Escoffier was a pioneering engineer and architect of the VLBA and ALMA correlators. His work enabled the dramatic rise in the scientific production of NRAO’s interferometric telescopes that started in the 1980s and continues today.
Ray Escoffier died on Sunday, September 5, 2021 at age 80.
Ray Escoffier, an exceptionally capable and accomplished engineer who designed and built the correlators for the first generation of NRAO’s flagship interferometric arrays, enabling the extraordinary scientific production of the VLA, VLBA, and ALMA, passed away peacefully on September 5, 2021 in Baton Rouge, Louisiana.
A native of Louisiana, Ray came to NRAO in 1973 after earning Bachelor’s and Master’s degrees in electrical engineering from Louisiana State University and after a brief stint at Collins Radio in Dallas, Texas. Ray joined the NRAO VLA correlator design team led by Art Shalloway, and in 1975 took on the role of lead engineer for the VLA correlator project and moved to New Mexico to oversee its installation. Commissioned in 1980, the VLA correlator represented groundbreaking technology for its time as one of the first all-digital correlators and for its use of custom integrated circuits. The correlator was well matched to the key science goals of the telescope, which included imaging the Doppler-shifted hydrogen emission from nearby galaxies, and resolving the fine-scale structure of powerful radio galaxies, quasars, and supernova remnants.
After the completion of VLA commissioning Ray returned to Charlottesville, and in 1986 he and his team of engineers and technicians at NRAO’s Central Development Laboratory began working on the design of the original VLBA correlator. Under Ray’s leadership, this correlator also had several groundbreaking features, including the use of thousands of application-specific integrated circuits (ASICs), an interface to twenty 128 MB/s digital recorders, and real-time software and firmware control for playback synchronization. Ray directed the construction of the correlator from Charlottesville with many trips to New Mexico and oversaw its integration with the tape drives in the then new Array Operation Center in New Mexico where it was commissioned in 1994.

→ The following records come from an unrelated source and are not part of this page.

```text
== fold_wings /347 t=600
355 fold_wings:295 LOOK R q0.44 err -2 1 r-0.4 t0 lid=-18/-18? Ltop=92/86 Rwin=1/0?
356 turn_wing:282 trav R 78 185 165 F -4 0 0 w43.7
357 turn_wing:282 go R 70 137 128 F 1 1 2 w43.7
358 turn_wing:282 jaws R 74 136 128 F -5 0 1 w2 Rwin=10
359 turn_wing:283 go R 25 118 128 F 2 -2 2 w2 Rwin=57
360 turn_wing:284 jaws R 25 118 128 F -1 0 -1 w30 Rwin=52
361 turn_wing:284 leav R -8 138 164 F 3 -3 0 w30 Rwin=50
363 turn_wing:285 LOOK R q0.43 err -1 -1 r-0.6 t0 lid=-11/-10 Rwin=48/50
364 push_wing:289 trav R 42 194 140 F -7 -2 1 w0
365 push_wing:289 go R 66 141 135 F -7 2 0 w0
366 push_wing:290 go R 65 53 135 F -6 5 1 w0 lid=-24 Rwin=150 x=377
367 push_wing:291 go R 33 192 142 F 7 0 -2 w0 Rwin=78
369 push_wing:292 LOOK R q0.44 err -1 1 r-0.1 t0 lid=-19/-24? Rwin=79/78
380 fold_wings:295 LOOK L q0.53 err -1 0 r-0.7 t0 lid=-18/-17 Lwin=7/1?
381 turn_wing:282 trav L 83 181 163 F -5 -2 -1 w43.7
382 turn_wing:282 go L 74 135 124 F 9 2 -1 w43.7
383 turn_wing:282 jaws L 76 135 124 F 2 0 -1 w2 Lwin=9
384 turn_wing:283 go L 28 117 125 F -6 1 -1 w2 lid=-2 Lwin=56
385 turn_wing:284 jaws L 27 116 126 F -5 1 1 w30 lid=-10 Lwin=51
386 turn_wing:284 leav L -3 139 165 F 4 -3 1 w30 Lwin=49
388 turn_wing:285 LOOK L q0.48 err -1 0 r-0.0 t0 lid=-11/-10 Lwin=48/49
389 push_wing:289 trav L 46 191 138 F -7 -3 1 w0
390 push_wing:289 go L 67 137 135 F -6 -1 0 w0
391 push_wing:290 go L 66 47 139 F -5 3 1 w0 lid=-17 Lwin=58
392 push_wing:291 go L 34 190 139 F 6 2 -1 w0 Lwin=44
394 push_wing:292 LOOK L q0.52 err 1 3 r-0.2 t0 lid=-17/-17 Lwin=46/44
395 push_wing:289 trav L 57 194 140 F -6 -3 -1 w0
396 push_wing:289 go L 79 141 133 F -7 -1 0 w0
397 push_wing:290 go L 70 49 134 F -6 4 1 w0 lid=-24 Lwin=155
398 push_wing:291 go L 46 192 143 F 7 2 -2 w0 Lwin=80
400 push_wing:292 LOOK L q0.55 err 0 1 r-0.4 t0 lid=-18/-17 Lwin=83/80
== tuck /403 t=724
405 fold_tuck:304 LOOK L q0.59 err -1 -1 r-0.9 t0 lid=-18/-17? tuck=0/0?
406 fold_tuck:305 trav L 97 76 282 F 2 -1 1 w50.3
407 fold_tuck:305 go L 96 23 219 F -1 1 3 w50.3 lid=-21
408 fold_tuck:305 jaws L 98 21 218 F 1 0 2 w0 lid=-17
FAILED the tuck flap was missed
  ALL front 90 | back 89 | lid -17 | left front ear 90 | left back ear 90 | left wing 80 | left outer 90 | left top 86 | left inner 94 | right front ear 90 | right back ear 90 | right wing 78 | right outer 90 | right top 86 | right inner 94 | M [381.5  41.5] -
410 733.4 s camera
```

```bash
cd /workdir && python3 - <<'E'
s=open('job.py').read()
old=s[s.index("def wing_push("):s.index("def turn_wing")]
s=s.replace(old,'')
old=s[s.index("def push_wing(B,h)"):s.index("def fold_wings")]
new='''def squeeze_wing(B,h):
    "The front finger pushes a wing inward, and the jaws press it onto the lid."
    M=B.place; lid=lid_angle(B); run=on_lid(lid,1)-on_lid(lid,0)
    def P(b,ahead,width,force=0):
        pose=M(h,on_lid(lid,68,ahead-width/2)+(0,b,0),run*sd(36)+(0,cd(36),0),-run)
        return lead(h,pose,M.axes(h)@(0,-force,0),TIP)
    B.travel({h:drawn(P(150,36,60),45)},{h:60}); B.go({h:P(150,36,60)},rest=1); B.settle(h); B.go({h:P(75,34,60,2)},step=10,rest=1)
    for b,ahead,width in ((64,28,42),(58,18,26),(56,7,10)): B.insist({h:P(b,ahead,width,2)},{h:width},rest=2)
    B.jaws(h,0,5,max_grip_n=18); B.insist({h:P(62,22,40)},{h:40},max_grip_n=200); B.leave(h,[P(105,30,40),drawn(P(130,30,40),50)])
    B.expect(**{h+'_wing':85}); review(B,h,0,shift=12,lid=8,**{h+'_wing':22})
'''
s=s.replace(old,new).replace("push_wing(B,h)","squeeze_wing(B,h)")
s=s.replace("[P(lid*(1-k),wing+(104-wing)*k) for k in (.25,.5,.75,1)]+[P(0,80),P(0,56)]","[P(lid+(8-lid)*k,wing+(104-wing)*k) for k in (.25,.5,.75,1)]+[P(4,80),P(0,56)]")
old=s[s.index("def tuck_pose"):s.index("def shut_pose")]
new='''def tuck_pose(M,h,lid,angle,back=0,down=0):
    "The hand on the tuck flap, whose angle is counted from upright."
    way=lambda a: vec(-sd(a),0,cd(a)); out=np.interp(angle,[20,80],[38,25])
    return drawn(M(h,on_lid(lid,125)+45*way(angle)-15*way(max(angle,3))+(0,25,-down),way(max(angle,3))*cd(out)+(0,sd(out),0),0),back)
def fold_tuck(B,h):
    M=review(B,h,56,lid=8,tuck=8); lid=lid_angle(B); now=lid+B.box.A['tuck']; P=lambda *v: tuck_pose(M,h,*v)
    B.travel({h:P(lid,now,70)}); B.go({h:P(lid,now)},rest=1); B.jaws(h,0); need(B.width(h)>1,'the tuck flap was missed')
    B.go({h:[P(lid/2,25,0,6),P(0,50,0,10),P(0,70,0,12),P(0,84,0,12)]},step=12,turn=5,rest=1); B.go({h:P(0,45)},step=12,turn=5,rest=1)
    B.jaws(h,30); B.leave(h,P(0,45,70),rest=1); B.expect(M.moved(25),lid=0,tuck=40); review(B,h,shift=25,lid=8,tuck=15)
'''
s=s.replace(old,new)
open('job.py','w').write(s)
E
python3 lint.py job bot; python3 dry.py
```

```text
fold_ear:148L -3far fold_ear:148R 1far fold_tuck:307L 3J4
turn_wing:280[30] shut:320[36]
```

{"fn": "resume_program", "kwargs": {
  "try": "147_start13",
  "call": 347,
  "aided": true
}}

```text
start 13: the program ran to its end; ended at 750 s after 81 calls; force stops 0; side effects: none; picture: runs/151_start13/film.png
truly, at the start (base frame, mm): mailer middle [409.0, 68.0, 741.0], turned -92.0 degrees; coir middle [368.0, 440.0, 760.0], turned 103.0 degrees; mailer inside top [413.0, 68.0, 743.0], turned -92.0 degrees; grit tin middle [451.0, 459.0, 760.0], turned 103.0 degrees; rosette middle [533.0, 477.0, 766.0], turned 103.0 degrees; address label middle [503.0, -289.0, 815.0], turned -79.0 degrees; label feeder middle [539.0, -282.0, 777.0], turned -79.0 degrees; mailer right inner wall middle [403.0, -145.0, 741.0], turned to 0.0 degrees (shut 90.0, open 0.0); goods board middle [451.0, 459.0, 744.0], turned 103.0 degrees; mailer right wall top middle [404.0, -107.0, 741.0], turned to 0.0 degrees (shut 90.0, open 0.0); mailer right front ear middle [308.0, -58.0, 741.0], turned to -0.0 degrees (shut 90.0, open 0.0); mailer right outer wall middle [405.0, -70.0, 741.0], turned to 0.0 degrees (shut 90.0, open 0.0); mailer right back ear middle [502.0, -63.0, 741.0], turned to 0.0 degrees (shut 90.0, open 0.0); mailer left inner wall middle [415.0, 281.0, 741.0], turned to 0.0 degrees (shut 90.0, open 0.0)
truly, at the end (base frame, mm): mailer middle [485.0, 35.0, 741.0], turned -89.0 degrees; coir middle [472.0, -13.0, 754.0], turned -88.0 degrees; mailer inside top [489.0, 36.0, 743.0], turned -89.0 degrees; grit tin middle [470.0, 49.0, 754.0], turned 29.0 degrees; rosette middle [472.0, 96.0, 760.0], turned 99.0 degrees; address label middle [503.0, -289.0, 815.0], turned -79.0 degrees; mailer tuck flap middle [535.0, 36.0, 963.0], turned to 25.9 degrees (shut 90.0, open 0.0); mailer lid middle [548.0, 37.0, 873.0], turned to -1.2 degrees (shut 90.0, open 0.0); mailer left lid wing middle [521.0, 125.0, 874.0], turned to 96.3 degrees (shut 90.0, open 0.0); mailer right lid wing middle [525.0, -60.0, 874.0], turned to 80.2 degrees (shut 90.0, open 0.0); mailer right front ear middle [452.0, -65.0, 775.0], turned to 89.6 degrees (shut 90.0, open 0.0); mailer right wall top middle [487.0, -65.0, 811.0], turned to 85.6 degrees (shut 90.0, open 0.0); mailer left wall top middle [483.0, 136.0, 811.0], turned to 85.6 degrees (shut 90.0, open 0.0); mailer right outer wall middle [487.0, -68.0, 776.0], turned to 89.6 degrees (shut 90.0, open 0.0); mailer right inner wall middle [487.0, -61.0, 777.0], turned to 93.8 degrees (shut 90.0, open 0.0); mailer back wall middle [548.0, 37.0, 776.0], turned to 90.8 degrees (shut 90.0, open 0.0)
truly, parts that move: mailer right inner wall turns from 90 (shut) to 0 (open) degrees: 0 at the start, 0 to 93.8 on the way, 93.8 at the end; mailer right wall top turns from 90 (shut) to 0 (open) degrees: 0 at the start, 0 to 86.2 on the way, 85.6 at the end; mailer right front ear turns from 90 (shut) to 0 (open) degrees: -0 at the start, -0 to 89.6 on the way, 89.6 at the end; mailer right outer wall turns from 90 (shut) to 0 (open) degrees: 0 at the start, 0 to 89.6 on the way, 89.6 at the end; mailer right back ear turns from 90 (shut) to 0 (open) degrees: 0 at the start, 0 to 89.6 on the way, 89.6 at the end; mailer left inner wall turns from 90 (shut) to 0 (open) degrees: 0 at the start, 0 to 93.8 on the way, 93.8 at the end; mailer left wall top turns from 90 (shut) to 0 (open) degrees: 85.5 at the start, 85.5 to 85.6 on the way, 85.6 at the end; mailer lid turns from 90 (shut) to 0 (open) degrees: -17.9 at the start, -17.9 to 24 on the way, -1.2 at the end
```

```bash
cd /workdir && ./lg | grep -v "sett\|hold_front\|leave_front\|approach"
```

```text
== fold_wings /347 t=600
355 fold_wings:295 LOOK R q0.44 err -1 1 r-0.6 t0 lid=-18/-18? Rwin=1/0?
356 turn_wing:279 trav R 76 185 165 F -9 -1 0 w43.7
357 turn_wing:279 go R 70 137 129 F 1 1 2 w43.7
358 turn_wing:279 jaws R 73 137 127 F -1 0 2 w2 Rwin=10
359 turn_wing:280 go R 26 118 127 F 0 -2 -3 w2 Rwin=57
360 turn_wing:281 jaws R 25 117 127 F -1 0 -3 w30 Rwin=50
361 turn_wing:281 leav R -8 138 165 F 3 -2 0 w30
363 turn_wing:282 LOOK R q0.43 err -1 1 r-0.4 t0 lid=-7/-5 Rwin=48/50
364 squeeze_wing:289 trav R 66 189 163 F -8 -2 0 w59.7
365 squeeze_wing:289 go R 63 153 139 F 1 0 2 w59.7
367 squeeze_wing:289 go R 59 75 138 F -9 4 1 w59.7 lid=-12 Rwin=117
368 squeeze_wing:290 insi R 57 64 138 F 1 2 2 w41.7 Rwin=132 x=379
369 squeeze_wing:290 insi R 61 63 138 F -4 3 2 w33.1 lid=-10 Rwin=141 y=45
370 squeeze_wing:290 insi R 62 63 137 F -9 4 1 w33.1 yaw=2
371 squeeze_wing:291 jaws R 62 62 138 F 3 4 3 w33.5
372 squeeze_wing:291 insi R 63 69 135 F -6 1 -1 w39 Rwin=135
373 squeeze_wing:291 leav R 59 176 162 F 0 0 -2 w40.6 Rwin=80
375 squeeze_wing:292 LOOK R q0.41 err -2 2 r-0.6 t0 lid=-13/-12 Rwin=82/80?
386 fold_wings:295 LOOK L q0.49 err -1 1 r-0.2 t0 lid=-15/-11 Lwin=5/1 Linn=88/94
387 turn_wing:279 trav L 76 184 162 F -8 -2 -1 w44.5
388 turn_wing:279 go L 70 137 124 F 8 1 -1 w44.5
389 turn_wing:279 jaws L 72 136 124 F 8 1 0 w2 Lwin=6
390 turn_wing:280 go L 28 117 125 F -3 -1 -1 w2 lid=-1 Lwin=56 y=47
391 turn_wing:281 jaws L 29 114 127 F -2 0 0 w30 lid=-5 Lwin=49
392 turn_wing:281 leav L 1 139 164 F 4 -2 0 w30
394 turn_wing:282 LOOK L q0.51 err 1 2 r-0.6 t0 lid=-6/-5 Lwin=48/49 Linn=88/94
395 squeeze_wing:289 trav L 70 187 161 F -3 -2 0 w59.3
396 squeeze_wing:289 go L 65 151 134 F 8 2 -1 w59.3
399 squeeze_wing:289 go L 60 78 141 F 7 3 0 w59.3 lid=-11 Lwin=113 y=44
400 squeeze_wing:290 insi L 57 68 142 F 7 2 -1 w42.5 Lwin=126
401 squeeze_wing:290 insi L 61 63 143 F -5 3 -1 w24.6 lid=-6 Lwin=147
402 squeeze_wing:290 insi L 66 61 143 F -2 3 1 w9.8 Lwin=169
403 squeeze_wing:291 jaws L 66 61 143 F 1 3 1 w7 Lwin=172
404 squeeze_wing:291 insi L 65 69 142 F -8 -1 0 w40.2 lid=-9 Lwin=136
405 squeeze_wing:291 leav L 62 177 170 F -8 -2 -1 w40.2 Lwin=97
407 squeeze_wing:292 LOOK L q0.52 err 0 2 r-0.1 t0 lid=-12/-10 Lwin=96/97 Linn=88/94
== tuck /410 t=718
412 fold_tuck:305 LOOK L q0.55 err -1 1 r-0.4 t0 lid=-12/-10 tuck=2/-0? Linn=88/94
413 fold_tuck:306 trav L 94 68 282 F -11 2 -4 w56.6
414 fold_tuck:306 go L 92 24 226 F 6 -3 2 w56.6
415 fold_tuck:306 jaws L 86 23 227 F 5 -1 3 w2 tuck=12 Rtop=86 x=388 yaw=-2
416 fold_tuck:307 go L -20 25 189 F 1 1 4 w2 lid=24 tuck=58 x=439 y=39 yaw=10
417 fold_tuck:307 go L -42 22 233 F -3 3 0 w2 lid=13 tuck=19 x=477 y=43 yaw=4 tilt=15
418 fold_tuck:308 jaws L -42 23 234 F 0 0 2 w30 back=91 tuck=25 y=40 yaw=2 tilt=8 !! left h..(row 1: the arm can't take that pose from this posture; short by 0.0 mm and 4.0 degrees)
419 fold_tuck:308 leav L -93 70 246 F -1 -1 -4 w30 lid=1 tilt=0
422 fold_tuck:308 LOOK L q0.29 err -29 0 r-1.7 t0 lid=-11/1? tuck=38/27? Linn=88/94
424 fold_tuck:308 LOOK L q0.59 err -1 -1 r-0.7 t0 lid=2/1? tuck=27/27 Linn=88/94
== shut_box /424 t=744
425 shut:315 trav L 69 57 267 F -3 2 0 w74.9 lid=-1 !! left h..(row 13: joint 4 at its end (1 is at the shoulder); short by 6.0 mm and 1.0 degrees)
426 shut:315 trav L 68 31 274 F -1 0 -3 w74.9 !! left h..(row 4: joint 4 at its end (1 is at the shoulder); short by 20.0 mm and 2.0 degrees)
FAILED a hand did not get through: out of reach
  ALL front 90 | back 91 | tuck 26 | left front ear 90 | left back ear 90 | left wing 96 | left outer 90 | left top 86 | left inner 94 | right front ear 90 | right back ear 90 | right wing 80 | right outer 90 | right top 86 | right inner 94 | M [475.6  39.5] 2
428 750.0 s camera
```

Ray’s final project at NRAO was his most ambitious and impressive: providing engineering leadership for an international team building a correlator for the Atacama Large Millimeter/submillimeter Array (ALMA) in the Atacama Desert of northern Chile. The ALMA correlator was designed to process the signals from 64 antennas with 16 GHz of bandwidth in two polarization channels. The final system resided in over 40 racks of equipment, processing signals from all of the ALMA antennas, translated into multiple intermediate frequency segments in the range of 2 to 4 GHz followed by 3-bit digitization, which at the time of the design, was a technically difficult goal to implement. Ray’s design was once again at the leading edge of technology in radio astronomy in its use of ASICs and state-of-the-art Field Programmable Gate Arrays. Notably, when ALMA was commissioned in 2011, Ray’s design worked nearly flawlessly, without a need for any design iteration—a testament to the engineering prowess he amassed over the years of designing and building the VLA and VLBA correlators. Ray also had the foresight to build in features to the ALMA correlator that made phasing the ALMA antennas to provide a single ALMA output for the Event Horizon Telescope considerably easier. This ALMA correlator is expected to continue to process signals from and produce invaluable science for several more years to come.
Ray retired from NRAO in 2005 and returned to his beloved state of Louisiana, with the goal of buying his first house after years of living in apartments as a peripatetic engineer working on radio astronomy projects around the world. As fate would have it, his return was complicated by the tragedy of Hurricane Katrina, which ravaged the state that same year. Undaunted, Ray persisted and settled in New Orleans where he spent the last 16 years of his life.
His years in New Orleans were some of the happiest of his life, and included vacationing with his brother and spending time with his nieces and in his garden. Over the years, Ray also made numerous humanitarian trips to Haiti with his church, bringing not only his faith and knowledge of Creole on these trips, but his engineering talent as well. According to Dr. Kurt Elward of the Haitian Health Care Ministry, Ray’s engineering skills were critical in setting up a satellite connection for a computer lab in the Central Plateau of Haiti, enabling the education of agricultural workers in the impoverished region.
While Ray’s professional life involved complex and complicated engineering projects — and often, frenetic international travel — his personal life was considerably different. He was a humble man, a homebody, a cat lover, and preferred a bicycle to a car to get to where he needed to be. Everyone who worked with Ray felt privileged by the experience, at once impressed by his technical gifts as well as by his fundamental decency. The fact that he continued to send Mardi Gras King Cakes to his friends at the Central Development Laboratory every year after he retired says a lot about Ray, and helps explain the abiding esteem everyone in the Observatory feels for him.